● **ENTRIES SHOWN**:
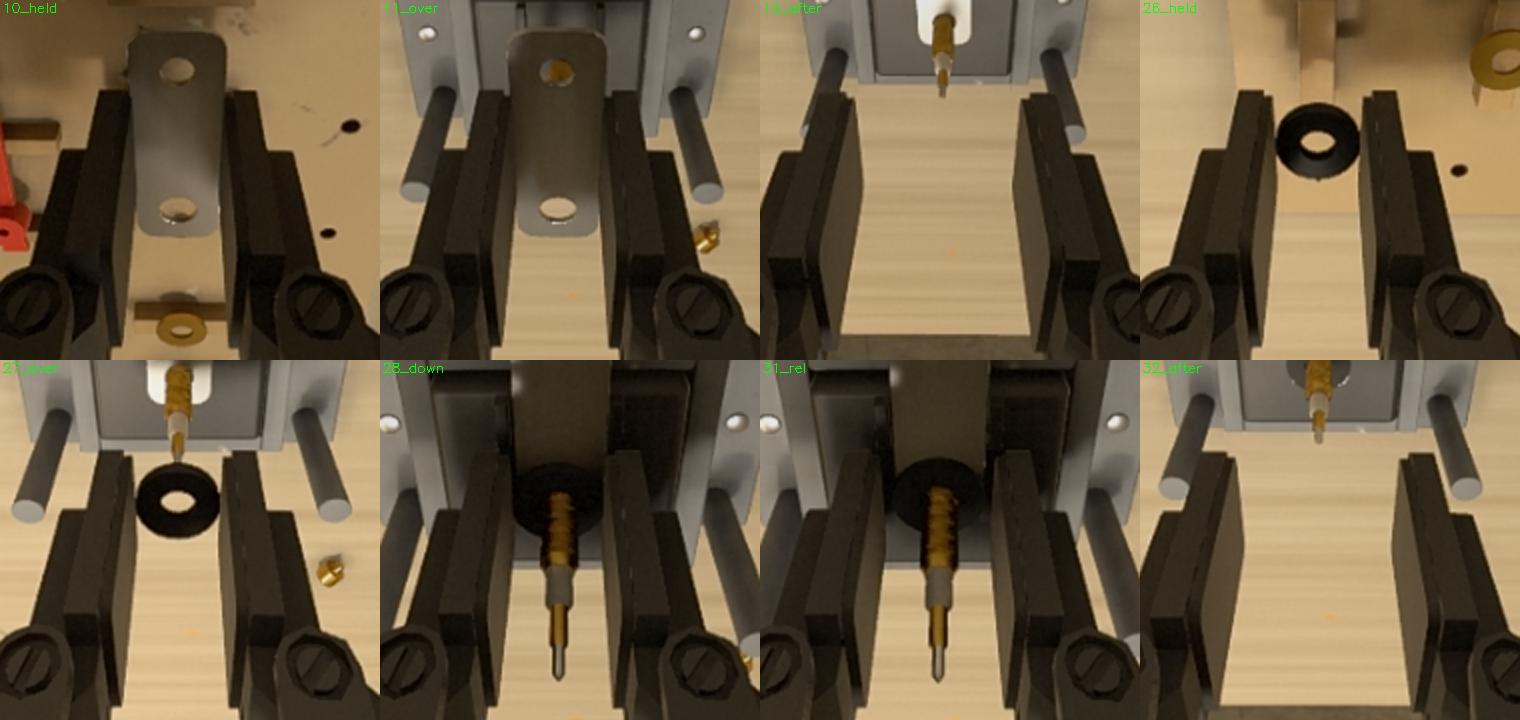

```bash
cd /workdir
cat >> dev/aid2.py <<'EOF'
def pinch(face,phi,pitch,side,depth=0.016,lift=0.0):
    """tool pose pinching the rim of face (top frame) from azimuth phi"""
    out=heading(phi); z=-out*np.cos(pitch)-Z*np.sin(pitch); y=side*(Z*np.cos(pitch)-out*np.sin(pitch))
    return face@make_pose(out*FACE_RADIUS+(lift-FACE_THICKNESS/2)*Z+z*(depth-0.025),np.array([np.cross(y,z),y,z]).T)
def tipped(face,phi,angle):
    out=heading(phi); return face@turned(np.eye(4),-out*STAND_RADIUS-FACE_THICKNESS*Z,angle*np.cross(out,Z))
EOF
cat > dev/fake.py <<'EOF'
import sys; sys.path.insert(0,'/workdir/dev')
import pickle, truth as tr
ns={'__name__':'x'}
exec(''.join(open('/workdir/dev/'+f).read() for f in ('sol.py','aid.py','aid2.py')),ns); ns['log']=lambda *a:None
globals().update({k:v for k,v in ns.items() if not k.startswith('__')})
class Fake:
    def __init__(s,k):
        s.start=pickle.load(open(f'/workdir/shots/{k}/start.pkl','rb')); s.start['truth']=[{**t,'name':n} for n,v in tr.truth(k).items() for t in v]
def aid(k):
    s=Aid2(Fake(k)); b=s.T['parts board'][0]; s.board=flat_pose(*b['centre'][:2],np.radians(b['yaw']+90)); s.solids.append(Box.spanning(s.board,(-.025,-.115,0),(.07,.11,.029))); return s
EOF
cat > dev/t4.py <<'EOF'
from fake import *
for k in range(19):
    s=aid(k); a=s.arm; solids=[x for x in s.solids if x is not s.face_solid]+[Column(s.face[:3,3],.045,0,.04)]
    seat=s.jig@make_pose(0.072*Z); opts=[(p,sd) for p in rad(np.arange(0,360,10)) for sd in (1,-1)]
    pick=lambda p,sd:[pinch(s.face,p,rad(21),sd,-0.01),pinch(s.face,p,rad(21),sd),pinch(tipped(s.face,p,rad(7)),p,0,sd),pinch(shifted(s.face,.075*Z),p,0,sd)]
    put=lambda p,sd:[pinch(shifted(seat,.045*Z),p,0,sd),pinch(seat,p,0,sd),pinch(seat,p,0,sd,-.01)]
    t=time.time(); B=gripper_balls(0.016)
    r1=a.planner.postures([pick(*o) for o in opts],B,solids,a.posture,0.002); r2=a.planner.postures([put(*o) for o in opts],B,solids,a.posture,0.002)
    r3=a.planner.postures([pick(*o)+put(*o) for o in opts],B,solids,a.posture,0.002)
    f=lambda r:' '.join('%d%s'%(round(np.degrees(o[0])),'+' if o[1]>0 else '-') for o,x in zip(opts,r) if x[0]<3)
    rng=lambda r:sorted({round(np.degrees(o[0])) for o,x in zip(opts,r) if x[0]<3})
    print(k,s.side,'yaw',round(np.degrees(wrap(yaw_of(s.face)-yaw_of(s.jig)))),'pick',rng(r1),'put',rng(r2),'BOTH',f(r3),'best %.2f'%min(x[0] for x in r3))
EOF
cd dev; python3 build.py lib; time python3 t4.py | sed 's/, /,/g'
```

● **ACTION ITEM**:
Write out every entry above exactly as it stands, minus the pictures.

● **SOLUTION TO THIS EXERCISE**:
```bash
cd /workdir
cat >> dev/aid2.py <<'EOF'
def pinch(face,phi,pitch,side,depth=0.016,lift=0.0):
    """tool pose pinching the rim of face (top frame) from azimuth phi"""
    out=heading(phi); z=-out*np.cos(pitch)-Z*np.sin(pitch); y=side*(Z*np.cos(pitch)-out*np.sin(pitch))
    return face@make_pose(out*FACE_RADIUS+(lift-FACE_THICKNESS/2)*Z+z*(depth-0.025),np.array([np.cross(y,z),y,z]).T)
def tipped(face,phi,angle):
    out=heading(phi); return face@turned(np.eye(4),-out*STAND_RADIUS-FACE_THICKNESS*Z,angle*np.cross(out,Z))
EOF
cat > dev/fake.py <<'EOF'
import sys; sys.path.insert(0,'/workdir/dev')
import pickle, truth as tr
ns={'__name__':'x'}
exec(''.join(open('/workdir/dev/'+f).read() for f in ('sol.py','aid.py','aid2.py')),ns); ns['log']=lambda *a:None
globals().update({k:v for k,v in ns.items() if not k.startswith('__')})
class Fake:
    def __init__(s,k):
        s.start=pickle.load(open(f'/workdir/shots/{k}/start.pkl','rb')); s.start['truth']=[{**t,'name':n} for n,v in tr.truth(k).items() for t in v]
def aid(k):
    s=Aid2(Fake(k)); b=s.T['parts board'][0]; s.board=flat_pose(*b['centre'][:2],np.radians(b['yaw']+90)); s.solids.append(Box.spanning(s.board,(-.025,-.115,0),(.07,.11,.029))); return s
EOF
cat > dev/t4.py <<'EOF'
from fake import *
for k in range(19):
    s=aid(k); a=s.arm; solids=[x for x in s.solids if x is not s.face_solid]+[Column(s.face[:3,3],.045,0,.04)]
    seat=s.jig@make_pose(0.072*Z); opts=[(p,sd) for p in rad(np.arange(0,360,10)) for sd in (1,-1)]
    pick=lambda p,sd:[pinch(s.face,p,rad(21),sd,-0.01),pinch(s.face,p,rad(21),sd),pinch(tipped(s.face,p,rad(7)),p,0,sd),pinch(shifted(s.face,.075*Z),p,0,sd)]
    put=lambda p,sd:[pinch(shifted(seat,.045*Z),p,0,sd),pinch(seat,p,0,sd),pinch(seat,p,0,sd,-.01)]
    t=time.time(); B=gripper_balls(0.016)
    r1=a.planner.postures([pick(*o) for o in opts],B,solids,a.posture,0.002); r2=a.planner.postures([put(*o) for o in opts],B,solids,a.posture,0.002)
    r3=a.planner.postures([pick(*o)+put(*o) for o in opts],B,solids,a.posture,0.002)
    f=lambda r:' '.join('%d%s'%(round(np.degrees(o[0])),'+' if o[1]>0 else '-') for o,x in zip(opts,r) if x[0]<3)
    rng=lambda r:sorted({round(np.degrees(o[0])) for o,x in zip(opts,r) if x[0]<3})
    print(k,s.side,'yaw',round(np.degrees(wrap(yaw_of(s.face)-yaw_of(s.jig)))),'pick',rng(r1),'put',rng(r2),'BOTH',f(r3),'best %.2f'%min(x[0] for x in r3))
EOF
cd dev; python3 build.py lib; time python3 t4.py | sed 's/, /,/g'
```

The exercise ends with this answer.